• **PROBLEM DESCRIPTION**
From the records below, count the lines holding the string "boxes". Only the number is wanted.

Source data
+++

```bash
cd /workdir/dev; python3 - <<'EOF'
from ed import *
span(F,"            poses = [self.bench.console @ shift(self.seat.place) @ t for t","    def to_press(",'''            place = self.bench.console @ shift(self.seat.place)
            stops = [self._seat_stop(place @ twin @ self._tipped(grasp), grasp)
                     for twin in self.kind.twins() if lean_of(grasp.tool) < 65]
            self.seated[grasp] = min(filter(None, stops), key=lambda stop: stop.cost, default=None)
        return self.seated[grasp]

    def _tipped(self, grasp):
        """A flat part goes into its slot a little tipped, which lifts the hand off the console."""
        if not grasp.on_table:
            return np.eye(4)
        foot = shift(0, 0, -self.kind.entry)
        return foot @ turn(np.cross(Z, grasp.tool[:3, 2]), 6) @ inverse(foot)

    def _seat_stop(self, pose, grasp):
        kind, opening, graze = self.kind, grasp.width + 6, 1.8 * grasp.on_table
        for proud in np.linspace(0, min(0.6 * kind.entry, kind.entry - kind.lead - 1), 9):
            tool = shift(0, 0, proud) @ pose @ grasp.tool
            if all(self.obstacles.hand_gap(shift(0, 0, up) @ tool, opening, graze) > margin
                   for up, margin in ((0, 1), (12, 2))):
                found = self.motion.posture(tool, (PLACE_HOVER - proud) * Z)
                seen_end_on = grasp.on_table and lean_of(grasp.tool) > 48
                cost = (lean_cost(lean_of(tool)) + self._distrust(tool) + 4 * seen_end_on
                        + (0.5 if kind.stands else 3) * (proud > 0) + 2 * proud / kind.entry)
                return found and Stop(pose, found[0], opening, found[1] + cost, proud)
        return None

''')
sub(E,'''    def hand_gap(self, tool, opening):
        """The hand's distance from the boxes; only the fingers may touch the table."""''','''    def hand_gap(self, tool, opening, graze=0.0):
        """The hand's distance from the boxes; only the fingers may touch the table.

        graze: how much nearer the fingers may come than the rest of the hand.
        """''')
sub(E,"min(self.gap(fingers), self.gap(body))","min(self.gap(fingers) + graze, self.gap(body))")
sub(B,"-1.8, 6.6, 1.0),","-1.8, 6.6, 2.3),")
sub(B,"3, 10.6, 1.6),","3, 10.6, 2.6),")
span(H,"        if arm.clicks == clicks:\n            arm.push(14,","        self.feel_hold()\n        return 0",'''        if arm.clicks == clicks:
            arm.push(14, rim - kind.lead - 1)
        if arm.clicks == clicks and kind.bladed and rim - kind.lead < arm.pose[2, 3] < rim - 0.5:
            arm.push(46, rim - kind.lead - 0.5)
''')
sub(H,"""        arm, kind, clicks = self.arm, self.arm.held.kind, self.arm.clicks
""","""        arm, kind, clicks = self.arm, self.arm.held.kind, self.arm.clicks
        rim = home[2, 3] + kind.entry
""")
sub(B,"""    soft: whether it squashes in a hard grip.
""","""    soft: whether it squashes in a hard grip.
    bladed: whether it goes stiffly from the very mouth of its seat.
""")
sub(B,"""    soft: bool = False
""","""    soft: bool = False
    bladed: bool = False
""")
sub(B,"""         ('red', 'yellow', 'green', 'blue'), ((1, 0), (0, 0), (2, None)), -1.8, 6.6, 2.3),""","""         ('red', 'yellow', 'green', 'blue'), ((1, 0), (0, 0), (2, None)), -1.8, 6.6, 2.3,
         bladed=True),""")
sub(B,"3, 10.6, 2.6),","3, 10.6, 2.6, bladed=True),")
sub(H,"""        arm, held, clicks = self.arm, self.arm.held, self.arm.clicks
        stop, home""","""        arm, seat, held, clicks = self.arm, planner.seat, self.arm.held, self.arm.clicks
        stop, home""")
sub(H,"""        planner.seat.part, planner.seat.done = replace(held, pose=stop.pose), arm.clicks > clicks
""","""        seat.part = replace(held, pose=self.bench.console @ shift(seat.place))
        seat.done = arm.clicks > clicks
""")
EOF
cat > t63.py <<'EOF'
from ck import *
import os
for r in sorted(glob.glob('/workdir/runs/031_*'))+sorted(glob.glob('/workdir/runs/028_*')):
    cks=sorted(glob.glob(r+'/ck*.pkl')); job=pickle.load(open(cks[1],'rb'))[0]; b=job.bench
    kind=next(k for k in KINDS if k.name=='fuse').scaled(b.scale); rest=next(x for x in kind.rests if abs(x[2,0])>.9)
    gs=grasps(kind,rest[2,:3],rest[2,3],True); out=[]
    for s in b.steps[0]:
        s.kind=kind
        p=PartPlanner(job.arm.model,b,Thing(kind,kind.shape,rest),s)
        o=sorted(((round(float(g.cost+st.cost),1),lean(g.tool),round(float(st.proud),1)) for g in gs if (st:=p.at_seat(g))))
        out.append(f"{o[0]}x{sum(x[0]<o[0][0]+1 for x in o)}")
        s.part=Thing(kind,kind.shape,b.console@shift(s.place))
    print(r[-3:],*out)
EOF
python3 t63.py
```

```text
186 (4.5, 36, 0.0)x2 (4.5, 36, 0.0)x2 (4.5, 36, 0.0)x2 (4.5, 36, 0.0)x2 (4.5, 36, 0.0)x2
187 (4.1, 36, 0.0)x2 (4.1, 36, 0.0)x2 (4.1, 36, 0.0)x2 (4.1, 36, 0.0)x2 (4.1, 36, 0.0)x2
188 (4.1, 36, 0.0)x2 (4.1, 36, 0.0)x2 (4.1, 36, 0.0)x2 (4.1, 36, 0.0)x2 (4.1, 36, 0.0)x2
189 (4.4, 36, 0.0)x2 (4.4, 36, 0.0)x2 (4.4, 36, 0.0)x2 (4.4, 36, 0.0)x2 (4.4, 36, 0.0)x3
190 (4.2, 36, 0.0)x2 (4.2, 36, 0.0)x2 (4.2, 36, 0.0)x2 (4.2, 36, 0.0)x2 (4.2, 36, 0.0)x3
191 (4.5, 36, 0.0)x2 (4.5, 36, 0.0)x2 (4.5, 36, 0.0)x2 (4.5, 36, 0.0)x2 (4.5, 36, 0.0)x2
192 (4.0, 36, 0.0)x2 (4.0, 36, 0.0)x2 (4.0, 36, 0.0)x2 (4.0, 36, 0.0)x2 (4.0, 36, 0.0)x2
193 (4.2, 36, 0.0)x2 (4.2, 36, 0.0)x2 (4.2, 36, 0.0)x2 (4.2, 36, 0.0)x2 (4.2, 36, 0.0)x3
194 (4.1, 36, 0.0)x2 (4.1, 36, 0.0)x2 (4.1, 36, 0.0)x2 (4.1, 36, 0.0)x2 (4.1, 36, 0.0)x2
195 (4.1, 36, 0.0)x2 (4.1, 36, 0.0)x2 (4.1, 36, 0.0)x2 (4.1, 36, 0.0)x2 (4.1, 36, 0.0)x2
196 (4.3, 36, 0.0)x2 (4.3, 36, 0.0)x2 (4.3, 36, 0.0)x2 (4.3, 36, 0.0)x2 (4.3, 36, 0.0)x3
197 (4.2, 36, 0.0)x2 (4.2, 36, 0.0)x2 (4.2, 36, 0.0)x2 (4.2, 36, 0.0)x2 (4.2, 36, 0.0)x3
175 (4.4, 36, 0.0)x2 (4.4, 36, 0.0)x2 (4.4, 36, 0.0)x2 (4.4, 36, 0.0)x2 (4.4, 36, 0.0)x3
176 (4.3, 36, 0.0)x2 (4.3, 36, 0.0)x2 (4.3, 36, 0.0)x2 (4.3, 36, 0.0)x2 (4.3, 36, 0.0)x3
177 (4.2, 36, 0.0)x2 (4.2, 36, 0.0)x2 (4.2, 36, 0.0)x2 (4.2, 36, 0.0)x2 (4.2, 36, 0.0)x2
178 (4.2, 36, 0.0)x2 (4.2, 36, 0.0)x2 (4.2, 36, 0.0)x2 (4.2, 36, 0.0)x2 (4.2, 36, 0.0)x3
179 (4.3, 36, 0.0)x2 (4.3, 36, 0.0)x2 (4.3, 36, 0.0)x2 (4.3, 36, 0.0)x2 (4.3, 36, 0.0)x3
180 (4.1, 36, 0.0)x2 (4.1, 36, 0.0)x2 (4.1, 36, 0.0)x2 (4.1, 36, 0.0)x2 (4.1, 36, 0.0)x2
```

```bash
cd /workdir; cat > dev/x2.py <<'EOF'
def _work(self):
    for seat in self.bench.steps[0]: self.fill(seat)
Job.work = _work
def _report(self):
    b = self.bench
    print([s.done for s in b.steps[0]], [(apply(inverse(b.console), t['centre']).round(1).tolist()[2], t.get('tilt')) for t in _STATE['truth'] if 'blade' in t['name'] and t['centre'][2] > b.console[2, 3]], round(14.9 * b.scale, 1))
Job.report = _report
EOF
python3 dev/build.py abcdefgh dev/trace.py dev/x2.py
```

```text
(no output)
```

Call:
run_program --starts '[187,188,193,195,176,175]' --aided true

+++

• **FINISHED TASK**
2